O desenvolvimento de vacinas contra arboviroses, doenças causadas por arbovírus transmitidos por artrópodes, como mosquitos do gênero Aedes, é uma área relevante de pesquisa, visto que as arboviroses ainda são consideradas um grande desafio para a saúde pública, tanto no Brasil como no mundo. Alguns exemplos são a dengue, a febre amarela, o vírus Zika e a Chikungunya.


É importante destacar que cada vacina é única e específica para cada doença. Existem processos de desenvolvimento específicos para cada arbovírus. A eficiência dos imunizantes contra arboviroses tem sido variável ao longo do tempo devido às diferenças entre os vírus. Algumas arboviroses, como a febre amarela, mostraram um histórico de sucesso no desenvolvimento de vacinas. No entanto, para os vírus da dengue, zika e chikungunya, o processo tem sido mais desafiador devido a complexidades específicas, como múltiplos sorotipos dos vírus e questões de segurança para aplicação de imunizantes em mulheres grávidas, como acontece com a zika. 
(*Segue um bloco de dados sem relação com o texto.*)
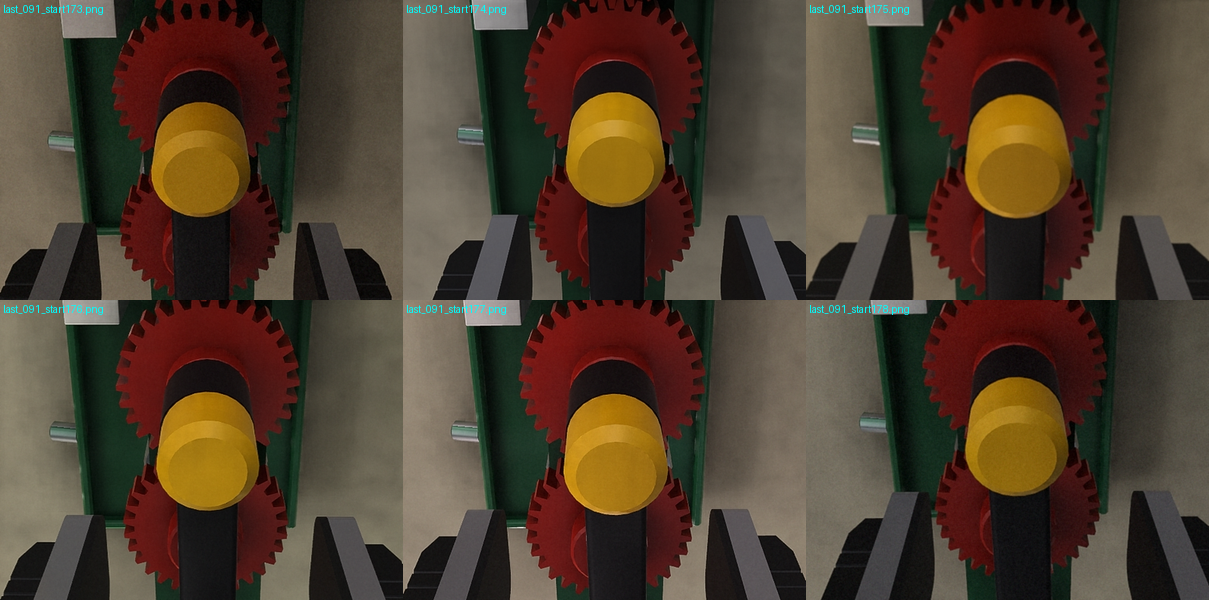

Um exemplo de processo consolidado de desenvolvimento de vacinas é para a febre amarela. Já na década de 1930, houve a descoberta da forma de transmissão da febre amarela, e ao longo dessa década, várias vacinas foram desenvolvidas. O vírus da febre amarela tem uma estrutura relativamente estável, tornando-o um alvo mais acessível para a criação de uma vacina eficaz. Além disso, é uma doença com história de surtos que levaram a campanhas de vacinação em massa em áreas endêmicas. Isso ajudou a controlar a disseminação da doença e a aumentar a eficácia da vacina. A vacinação em larga escala e o controle da propagação dos vírus diminuem as chances de mutações, preservando assim a eficácia da vacina. Mutações frequentes nos vírus podem levar ao desenvolvimento de variantes que escapam da imunidade da vacina. Até hoje, a vacina desenvolvida em 1937, conhecida como 17DD, mostra-se segura, acessível e proporciona imunidade por um período de pelo menos 10 anos com apenas uma dose. 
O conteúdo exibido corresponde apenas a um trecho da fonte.